Medill Comments on LaRue ERISA Case Oral Argument: Against the (a)(1)(B) Approach

Facmedill Colleen Medill (CM) (Nebraska), one of the preeminent scholars in the field of American employee benefits law, is a sometime guest blogger on these pages. Her thoughts on the LaRue case follow:

    Paul’s great summary of yesterday’s oral argument in the LaRue case concerning ERISA claims and remedies was intriguing enough to induce me to read the entire transcript. The tenor of the questions from Chief Justice Roberts (explicit reference to the “deference standard” of Firestone) and Justice Scalia (why not require the claim be first brought under Section 502(a)(1)(B)) suggests that some of the Justices are toying with the idea of requiring that all ERISA claims must be “funneled” first through Section 502(a)(1)(B) as denial of benefits claims. This approach is problematic for multiple reasons.

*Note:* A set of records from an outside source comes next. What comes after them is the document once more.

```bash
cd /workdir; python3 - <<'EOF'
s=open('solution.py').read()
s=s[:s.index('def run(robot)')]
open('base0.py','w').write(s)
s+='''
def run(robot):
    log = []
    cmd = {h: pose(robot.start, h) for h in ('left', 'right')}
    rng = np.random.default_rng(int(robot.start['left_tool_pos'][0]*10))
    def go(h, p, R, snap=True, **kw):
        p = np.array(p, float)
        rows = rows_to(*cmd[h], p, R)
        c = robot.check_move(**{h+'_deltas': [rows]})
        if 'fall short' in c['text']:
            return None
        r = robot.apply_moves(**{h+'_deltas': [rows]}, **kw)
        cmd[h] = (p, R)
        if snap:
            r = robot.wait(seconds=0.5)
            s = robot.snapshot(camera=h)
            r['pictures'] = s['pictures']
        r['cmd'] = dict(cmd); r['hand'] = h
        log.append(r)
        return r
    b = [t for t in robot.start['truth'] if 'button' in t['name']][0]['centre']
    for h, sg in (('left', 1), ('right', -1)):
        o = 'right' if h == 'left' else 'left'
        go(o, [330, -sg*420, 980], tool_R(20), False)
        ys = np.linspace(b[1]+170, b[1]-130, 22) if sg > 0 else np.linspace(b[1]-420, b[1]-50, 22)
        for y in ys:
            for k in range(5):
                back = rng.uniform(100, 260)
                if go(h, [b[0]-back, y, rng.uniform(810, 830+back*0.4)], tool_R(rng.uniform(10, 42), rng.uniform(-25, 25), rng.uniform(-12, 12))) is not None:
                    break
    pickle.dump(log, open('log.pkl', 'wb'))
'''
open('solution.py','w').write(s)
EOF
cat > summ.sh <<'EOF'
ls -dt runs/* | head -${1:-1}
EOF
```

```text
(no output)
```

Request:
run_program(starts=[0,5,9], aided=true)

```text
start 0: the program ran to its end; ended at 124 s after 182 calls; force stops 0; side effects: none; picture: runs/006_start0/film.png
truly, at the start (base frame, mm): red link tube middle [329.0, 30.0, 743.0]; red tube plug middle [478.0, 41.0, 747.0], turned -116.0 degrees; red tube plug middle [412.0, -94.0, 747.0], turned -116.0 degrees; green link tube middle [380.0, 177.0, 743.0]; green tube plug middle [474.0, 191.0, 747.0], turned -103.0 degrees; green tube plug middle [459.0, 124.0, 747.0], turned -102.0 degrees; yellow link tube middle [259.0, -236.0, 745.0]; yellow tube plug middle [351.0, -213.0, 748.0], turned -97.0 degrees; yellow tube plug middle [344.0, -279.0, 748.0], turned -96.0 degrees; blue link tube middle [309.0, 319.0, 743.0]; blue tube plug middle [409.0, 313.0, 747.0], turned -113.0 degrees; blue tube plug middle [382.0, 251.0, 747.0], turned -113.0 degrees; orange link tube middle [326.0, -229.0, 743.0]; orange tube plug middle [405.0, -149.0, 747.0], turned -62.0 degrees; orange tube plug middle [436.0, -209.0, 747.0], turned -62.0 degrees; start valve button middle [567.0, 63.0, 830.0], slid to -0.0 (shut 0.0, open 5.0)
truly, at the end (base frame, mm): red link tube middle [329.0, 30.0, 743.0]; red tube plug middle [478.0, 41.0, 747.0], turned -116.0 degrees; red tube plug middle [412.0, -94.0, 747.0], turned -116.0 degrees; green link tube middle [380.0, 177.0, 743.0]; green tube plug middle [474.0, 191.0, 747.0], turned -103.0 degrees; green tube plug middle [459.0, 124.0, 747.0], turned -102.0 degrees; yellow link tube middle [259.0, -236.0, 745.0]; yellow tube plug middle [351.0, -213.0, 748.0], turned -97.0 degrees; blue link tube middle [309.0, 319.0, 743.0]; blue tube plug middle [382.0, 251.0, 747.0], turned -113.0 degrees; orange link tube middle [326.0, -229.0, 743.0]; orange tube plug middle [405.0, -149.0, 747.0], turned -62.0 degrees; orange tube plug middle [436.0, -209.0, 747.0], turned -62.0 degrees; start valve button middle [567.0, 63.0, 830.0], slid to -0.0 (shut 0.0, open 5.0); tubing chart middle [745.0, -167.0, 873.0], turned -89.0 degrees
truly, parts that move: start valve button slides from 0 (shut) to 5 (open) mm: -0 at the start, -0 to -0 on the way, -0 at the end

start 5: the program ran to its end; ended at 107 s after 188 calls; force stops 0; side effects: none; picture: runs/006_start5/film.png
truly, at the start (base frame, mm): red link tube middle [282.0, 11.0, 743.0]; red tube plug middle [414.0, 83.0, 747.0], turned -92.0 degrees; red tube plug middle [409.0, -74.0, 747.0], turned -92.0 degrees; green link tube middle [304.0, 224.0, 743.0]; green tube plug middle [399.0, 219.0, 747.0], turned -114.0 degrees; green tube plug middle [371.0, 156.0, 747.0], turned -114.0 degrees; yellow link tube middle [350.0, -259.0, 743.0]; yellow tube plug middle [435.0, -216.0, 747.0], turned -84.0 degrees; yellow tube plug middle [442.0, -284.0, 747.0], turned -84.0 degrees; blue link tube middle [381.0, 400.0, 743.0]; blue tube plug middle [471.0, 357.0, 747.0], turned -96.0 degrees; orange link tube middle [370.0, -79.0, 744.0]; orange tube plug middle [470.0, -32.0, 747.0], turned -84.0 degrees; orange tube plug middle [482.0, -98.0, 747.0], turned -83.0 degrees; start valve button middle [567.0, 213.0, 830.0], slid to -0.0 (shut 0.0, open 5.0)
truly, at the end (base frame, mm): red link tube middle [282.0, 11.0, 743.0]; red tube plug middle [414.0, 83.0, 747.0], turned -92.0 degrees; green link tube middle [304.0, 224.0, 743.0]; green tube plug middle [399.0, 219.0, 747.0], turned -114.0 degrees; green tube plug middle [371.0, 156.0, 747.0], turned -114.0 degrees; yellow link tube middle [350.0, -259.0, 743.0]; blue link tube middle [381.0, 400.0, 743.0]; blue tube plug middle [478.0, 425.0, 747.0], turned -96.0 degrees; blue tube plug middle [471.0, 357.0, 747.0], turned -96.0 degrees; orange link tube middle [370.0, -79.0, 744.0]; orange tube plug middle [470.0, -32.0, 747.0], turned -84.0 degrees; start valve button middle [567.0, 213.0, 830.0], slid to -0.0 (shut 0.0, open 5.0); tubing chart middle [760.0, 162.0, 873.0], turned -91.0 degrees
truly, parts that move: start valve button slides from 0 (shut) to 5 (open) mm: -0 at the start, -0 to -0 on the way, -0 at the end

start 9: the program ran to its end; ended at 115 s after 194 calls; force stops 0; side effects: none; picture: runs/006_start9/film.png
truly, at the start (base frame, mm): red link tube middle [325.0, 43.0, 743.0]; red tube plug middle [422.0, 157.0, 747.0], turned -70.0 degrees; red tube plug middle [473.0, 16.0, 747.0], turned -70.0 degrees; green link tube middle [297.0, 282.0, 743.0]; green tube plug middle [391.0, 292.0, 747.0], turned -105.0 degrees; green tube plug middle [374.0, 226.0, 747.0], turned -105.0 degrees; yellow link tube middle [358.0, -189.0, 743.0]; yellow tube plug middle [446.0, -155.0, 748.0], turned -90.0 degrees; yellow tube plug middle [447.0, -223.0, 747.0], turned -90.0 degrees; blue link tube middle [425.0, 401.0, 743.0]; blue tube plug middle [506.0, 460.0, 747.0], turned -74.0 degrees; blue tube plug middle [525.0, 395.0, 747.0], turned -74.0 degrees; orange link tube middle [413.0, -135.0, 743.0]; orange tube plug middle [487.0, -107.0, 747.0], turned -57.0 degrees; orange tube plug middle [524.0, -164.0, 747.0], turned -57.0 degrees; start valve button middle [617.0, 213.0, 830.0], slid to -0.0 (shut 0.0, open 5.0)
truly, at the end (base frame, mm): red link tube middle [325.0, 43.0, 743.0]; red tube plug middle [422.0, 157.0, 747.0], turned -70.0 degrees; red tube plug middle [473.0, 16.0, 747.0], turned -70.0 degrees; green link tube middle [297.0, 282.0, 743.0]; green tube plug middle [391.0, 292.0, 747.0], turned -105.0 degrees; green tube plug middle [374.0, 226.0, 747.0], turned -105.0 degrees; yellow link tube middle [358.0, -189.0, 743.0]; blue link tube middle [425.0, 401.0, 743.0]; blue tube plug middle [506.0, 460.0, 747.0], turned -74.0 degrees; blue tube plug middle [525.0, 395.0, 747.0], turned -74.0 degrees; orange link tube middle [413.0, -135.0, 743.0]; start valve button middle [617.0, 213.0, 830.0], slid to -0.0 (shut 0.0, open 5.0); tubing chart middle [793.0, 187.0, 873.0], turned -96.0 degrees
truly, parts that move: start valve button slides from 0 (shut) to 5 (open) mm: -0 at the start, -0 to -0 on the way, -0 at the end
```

    First, the Firestone decision itself was wrongly decided as a matter of fiduciary law, see John H. Langbein, The Supreme Court Flunks Trusts, 1990 Supreme Ct Rev. 207.

 Second, it is well-documented that all fiduciaries are cognizant of, and some intentionally are abusing, the “shelter” provided by the Firestone deferential standard of judicial review in the context of welfare benefit plans, where the standard historically has applied. See John H. Langbein, Trust Law As Regulatory Law: The Unum/Provident Scandal and Judicial Review of Benefit Denials Under ERISA, 101 Nw. Univ. L. Rev.1315 (2007). Does the Supreme Court really want to expand the problem to include 401(k) and other defined contribution plans?

    Third, Firestone’s deference standard applies when the trustee has the explicit authority to exercise discretion to interpret the terms of the plan concerning whether or not the participant is entitled to the requested benefit. The federal courts to date have never applied a deferential standard of judicial review (Firestone’s “abuse of discretion” standard) to determine whether the trustee has engaged in a breach of fiduciary duty under Section 404 or 405 of ERISA. Indeed, de novo judicial review of an alleged breach of fiduciary duty was the norm at common law and, until yesterday’s oral argument, believed to be the norm under ERISA. 

    Some of the Justices appear to be confused on this point because the fiduciary duty to follow the terms of the plan under Section 404(a)(1)(D) sounds a lot like exercising discretionary authority to interpret the terms of the plan, but the two situations are distinctly distinct. Bottom line, in close calls involving interpretation of what benefit the participant is to receive, Firestone deference gives the nod to the fiduciary making the call. Firestone deference does not apply when the fiduciary fails to follow the express terms of the plan (here, executing a trading instruction). See Colleen E. Medill, Resolving the Judicial Paradox of “Equitable” Relief Under ERISA Section 502(a)(3), 39 John Marshall L. Rev. 827, 955 (2007).

 Fourth, to follow the Roberts/Scalia logic to its conclusion, if such a prerequisite claim under Section 502(a)(1)(B) against a defined contribution plan succeeds, ERISA itself would prohibit the plan’s trustee from taking assets out of the other participant accounts to restore the benefits due to the plaintiff participant. Once allocated to accounts, those assets represent the “accrued benefit” of each account owner, see ERISA Section 3(23)(B), which cannot be forfeited unless and until the account owner terminates employment without being fully vested under the plan’s vesting schedule, see ERISA Sections 204(a), 204 (b)(2). Cf. ERISA Section 204(h) (prohibiting cutbacks of accrued benefits by plan amendment). Unfortunately, no one could give the Supreme Court a direct, statutory-based reason why Justice Scalia’s hypothetical approach was illegal. 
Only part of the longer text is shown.